The Ultimate Guide To IPO Lockup Periods

An IPO is one of the most exciting events in the life of a growing company. It can also be an exciting event for traders. Not only does an IPO introduce a new stock to the public markets, but it also brings with it an IPO lockup period that can present opportunities for trading.

In this guide, we’ll explain what an IPO lockup period is and how you can trade around it.

What is an IPO?

An IPO, or initial public offering, is the process by which a private company sells shares on public stock markets for the first time. Before an IPO, ownership in a company is limited to a small group of insiders, venture capitalists, and other professional investors. After an IPO, ownership is available to any investor through public stock exchanges.

How an IPO Works

During an IPO, a company issues new shares that will be sold to raise capital. These shares are typically sold to an investment bank at a predetermined price. This process is known as underwriting, since the investment bank puts up the money to buy the shares upfront, thus guaranteeing the company going public a certain amount of capital. The investment bank then sells the shares on a stock exchange at the time of the IPO.

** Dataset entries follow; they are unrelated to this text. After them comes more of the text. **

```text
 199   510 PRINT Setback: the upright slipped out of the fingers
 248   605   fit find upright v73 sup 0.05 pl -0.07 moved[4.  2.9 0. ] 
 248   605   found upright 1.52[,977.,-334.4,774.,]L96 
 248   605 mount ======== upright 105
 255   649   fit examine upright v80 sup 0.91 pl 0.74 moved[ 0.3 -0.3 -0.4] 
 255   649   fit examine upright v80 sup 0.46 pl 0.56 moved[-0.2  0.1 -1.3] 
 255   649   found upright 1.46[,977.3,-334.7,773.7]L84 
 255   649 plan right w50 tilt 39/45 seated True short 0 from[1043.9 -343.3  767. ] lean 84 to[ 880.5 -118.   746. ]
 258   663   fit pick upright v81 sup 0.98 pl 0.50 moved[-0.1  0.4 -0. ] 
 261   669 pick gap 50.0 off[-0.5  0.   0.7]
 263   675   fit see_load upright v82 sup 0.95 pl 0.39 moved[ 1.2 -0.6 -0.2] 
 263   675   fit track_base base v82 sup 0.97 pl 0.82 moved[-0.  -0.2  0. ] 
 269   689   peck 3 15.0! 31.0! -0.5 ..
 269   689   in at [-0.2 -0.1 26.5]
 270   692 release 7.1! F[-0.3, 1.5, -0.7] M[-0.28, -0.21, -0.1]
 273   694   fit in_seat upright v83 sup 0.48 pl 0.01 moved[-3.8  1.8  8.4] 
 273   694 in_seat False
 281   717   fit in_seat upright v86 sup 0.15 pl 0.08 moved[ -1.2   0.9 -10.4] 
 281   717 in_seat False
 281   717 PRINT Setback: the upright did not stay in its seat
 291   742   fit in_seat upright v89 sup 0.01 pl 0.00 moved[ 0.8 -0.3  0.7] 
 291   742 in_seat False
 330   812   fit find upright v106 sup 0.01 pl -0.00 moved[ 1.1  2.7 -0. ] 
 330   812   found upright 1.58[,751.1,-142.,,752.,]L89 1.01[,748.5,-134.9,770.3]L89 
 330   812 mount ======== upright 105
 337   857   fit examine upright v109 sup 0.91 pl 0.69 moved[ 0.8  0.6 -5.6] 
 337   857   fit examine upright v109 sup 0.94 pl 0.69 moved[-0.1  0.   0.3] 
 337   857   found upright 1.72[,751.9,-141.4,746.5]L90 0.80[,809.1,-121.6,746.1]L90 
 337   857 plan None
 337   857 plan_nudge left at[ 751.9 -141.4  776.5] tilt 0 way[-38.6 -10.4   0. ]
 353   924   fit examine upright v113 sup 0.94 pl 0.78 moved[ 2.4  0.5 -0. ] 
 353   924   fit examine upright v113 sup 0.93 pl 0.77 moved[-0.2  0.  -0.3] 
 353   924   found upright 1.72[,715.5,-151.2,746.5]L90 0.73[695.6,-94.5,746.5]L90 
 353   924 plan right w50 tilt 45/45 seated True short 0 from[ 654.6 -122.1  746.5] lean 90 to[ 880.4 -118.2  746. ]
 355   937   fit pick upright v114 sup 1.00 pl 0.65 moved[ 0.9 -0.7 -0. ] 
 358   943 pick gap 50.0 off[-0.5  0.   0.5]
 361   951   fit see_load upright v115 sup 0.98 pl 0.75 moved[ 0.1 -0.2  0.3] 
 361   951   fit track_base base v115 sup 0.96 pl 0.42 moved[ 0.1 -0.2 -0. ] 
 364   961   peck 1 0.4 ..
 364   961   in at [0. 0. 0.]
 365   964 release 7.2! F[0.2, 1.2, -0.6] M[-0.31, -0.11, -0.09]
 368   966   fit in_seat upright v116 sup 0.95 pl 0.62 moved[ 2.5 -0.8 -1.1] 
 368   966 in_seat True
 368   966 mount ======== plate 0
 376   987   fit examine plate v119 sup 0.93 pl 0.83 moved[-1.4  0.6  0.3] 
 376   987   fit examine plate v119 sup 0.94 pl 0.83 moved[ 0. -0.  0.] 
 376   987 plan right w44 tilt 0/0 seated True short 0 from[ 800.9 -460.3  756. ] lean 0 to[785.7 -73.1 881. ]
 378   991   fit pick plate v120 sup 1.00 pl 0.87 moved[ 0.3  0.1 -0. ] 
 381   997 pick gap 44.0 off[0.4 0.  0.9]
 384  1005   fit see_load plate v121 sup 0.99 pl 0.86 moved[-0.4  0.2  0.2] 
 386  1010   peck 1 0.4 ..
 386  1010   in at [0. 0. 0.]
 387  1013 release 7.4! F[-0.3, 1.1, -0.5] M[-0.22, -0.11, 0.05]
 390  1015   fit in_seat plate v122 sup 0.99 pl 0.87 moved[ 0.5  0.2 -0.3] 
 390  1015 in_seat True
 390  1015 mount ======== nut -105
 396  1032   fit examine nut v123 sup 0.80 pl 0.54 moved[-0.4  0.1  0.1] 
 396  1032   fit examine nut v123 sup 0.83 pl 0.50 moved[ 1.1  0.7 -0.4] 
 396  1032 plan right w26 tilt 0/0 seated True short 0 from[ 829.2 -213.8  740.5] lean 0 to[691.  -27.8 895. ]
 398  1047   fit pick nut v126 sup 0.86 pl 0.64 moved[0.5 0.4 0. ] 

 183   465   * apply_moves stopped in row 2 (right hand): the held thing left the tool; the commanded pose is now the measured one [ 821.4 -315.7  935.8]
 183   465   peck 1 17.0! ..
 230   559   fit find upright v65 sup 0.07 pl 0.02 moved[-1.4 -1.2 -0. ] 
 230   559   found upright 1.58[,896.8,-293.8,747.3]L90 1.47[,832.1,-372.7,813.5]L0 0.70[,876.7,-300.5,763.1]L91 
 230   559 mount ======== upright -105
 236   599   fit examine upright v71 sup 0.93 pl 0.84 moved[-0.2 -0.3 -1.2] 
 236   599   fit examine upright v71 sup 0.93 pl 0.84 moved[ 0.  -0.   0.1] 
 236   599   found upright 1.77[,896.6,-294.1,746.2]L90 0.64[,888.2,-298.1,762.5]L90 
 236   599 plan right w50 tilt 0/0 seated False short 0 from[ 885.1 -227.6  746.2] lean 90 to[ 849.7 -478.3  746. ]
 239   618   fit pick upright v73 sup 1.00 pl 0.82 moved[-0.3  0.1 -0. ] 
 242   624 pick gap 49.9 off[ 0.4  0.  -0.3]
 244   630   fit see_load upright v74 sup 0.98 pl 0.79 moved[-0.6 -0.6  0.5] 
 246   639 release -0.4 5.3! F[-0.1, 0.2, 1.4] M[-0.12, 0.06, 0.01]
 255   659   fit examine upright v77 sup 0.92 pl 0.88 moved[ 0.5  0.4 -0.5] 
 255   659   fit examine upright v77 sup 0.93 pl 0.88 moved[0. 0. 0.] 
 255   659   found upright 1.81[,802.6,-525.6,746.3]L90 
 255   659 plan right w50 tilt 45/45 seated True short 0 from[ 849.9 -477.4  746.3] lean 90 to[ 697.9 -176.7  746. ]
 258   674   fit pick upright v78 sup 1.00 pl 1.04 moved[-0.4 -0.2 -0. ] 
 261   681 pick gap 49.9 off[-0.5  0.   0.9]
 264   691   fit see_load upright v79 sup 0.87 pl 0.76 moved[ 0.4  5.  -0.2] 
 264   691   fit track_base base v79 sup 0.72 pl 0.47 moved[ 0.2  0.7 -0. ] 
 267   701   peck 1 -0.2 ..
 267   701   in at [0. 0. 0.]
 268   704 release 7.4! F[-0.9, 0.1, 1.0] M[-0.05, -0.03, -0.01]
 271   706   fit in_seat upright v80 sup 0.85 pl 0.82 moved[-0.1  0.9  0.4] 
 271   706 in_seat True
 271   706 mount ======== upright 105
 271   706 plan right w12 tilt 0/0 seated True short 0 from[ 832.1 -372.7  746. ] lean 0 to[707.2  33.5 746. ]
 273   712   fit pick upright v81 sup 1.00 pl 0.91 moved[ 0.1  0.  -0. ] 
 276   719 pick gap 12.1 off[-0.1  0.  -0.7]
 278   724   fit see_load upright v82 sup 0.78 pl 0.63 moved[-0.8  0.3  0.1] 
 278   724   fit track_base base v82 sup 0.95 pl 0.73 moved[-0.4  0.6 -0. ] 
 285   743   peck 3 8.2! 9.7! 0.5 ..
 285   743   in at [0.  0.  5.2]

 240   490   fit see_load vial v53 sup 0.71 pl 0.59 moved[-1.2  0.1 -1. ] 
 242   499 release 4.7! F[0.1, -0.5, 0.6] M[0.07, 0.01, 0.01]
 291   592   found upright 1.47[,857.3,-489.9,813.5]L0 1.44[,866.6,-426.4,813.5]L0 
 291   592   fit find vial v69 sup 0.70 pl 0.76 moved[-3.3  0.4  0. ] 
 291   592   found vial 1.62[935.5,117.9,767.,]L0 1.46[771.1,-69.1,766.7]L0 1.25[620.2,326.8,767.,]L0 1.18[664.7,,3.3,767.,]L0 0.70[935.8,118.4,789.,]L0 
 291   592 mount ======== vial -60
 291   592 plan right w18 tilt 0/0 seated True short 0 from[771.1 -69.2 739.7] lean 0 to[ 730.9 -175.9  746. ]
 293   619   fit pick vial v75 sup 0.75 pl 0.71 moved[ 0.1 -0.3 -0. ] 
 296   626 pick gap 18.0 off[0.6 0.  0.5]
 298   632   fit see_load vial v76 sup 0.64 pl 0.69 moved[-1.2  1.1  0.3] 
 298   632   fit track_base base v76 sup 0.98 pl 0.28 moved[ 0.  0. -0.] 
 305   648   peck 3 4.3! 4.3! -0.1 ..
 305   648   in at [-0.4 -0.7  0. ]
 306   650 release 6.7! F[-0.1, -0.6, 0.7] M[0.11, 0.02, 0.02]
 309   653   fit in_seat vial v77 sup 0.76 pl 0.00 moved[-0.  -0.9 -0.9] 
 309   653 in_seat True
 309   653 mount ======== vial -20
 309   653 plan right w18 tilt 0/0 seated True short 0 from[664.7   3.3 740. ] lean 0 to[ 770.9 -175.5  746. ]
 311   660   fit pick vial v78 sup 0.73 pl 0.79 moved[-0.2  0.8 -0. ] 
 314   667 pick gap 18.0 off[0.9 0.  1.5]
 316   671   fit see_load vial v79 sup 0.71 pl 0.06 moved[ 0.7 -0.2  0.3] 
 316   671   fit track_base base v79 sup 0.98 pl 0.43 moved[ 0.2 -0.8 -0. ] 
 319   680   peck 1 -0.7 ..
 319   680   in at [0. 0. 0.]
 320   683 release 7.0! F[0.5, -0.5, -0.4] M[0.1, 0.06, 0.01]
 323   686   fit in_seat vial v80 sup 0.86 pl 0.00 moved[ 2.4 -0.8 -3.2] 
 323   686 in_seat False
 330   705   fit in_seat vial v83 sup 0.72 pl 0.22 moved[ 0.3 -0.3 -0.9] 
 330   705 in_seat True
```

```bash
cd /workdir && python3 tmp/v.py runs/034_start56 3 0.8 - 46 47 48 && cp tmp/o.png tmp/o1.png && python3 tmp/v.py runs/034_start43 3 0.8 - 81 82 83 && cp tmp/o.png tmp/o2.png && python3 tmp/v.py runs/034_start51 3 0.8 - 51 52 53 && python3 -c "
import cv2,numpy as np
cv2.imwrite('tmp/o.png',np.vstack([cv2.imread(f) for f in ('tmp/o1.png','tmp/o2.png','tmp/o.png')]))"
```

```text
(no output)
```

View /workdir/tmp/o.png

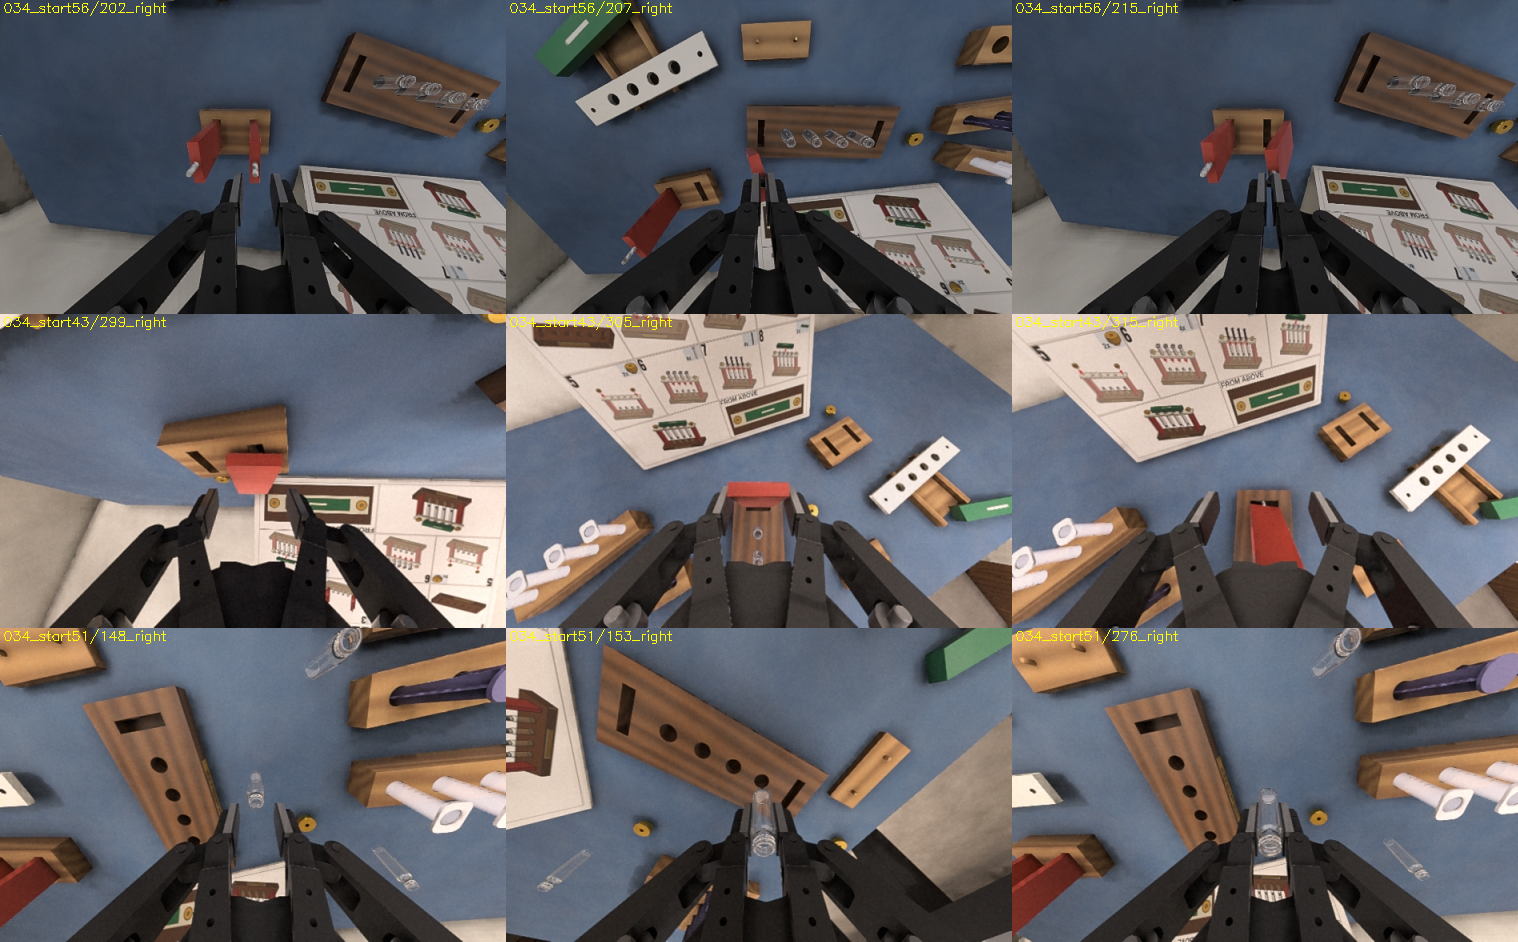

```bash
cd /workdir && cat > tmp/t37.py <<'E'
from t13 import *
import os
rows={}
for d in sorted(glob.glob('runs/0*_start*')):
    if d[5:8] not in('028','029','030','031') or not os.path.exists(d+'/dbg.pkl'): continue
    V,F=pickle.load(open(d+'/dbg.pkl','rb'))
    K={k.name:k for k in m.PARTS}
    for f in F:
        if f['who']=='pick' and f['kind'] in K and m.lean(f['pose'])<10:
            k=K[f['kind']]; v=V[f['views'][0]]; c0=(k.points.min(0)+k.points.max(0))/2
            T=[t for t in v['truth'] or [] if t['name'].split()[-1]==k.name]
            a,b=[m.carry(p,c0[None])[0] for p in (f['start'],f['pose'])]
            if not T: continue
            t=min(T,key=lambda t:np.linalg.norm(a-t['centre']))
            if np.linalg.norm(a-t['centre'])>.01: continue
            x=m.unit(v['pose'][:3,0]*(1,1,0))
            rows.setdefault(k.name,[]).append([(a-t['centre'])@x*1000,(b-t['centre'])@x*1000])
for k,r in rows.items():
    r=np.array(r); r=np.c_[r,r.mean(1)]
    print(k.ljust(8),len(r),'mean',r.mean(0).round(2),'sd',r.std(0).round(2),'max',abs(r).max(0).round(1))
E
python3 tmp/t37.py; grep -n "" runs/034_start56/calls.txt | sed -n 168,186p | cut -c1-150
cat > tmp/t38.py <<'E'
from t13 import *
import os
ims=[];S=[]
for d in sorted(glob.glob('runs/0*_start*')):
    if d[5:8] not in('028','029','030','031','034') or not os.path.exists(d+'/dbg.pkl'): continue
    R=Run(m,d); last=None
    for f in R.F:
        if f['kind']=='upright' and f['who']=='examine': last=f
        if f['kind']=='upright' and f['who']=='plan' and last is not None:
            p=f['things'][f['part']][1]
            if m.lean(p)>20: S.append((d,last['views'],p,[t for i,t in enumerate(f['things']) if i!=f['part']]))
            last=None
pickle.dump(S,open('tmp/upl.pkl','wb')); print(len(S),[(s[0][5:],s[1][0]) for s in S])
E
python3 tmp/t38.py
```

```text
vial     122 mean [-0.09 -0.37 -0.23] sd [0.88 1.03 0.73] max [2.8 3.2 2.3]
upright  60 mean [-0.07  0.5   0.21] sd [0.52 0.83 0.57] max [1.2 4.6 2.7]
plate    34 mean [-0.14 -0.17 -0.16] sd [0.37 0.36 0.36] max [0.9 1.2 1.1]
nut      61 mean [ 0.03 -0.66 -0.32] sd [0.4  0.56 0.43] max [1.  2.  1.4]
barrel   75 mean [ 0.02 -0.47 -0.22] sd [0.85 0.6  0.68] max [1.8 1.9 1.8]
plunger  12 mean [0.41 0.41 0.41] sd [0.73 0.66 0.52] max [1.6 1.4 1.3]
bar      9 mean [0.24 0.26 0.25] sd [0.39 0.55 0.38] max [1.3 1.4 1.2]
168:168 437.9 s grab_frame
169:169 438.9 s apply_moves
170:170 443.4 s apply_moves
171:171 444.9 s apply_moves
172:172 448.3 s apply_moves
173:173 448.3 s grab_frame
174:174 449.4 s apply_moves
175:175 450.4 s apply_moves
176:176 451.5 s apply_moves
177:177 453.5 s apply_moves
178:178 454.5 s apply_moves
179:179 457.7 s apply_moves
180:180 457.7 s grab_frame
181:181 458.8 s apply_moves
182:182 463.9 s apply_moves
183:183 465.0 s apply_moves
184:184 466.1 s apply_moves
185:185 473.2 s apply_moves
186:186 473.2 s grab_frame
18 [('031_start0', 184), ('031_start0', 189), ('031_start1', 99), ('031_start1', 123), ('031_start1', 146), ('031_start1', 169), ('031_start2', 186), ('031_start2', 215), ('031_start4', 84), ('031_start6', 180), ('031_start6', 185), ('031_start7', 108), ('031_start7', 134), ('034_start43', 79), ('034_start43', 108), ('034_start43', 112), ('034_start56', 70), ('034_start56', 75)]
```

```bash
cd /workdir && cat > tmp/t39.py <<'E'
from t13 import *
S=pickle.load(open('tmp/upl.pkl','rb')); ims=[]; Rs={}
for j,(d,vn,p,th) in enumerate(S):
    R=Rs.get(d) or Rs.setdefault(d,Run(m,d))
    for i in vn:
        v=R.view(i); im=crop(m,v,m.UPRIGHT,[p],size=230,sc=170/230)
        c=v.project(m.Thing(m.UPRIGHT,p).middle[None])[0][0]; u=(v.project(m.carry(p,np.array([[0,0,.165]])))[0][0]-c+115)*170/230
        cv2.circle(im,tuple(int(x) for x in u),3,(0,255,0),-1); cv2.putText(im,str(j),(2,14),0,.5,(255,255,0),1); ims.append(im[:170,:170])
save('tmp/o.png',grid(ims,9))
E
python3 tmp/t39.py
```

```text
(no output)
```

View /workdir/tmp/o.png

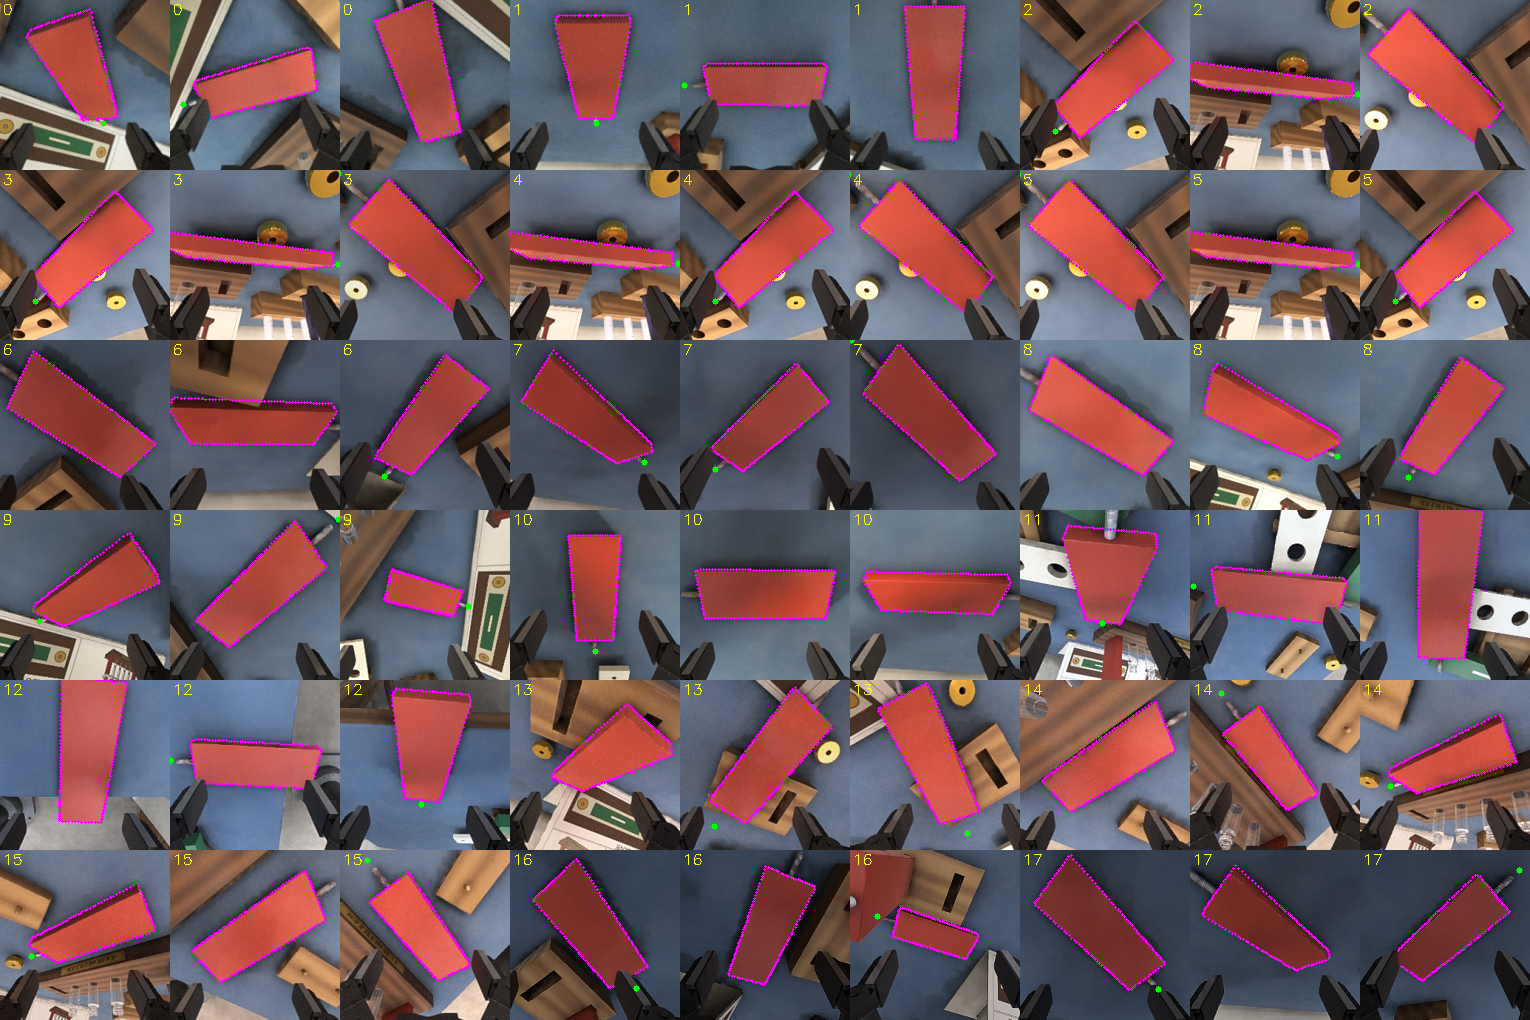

What is an IPO Lockup Period?

On the day of an IPO, all or nearly all of the shares available to the public are newly issued shares. In most cases, existing shareholders – venture capitalists, company insiders, and employees – are restricted from selling their shares (or face limits on the number of shares they can sell).

These restrictions are part of what’s known as the IPO lockup period. During the IPO lockup period, insiders are barred from selling their shares. Shares that were released to the public on the day of the IPO can trade freely, but insiders cannot sell into the public markets.

IPO Locked Shares

The IPO lockup period is designed to prevent insiders from selling huge numbers of shares during or immediately after an IPO. Such selling could flood the market with shares, driving down their price. Notably, an IPO lockup period is not required by the SEC (Securities and Exchange Commission), but rather is imposed by the company itself or by the investment bank that underwrites the IPO.

How Long is the IPO Lockup Period?

An IPO lockup period typically lasts 90-180 days. There is no standardized length of time.

Traders and investors can find out how long a company’s IPO lockup period will be in its S-1 filing, which is the same filing that describes the IPO and share offering. Any changes to the lockup period will be documented in an S-1A filing.

What Happens After the IPO Lockup Period?

Once the IPO lockup period ends, insiders are allowed to sell their shares with few or no restrictions. Typically, this leads to a wave of selling activity – at the end of an IPO lockup period, most stocks experience a prolonged price drop of 1-3%.

However, the magnitude of selling pressure at the end of the IPO lockup period varies from company to company. If the stock price is lower than the IPO price due to negative news around the company, insiders may be incentivized to hold onto their shares and sell at a later date. If the stock price is high, insiders may be impatient to sell.

IPO Lockup Period

How eager insiders are to sell also depends on how long the company took to reach an IPO from when it was founded, what portion of shares are held by founders versus venture capitalists, and other factors.

Trading around the End of an IPO Lockup Period

Trading around the end of an IPO lockup period can be tricky since it’s difficult to know how eager insiders will be to sell. Shorting the stock might seem like an obvious strategy, but it’s important to remember that the market expects selling pressure at the end of a company’s IPO lockup period. So, the price can drop in the days leading up to the lockup expiration.

To get an indication of where a stock might be headed after an IPO lockup expires, look carefully at which insiders are selling and how much of their holdings they are selling. If institutional investors are selling large tranches of stock, it could be a sign that they don’t have much faith in the company going forward.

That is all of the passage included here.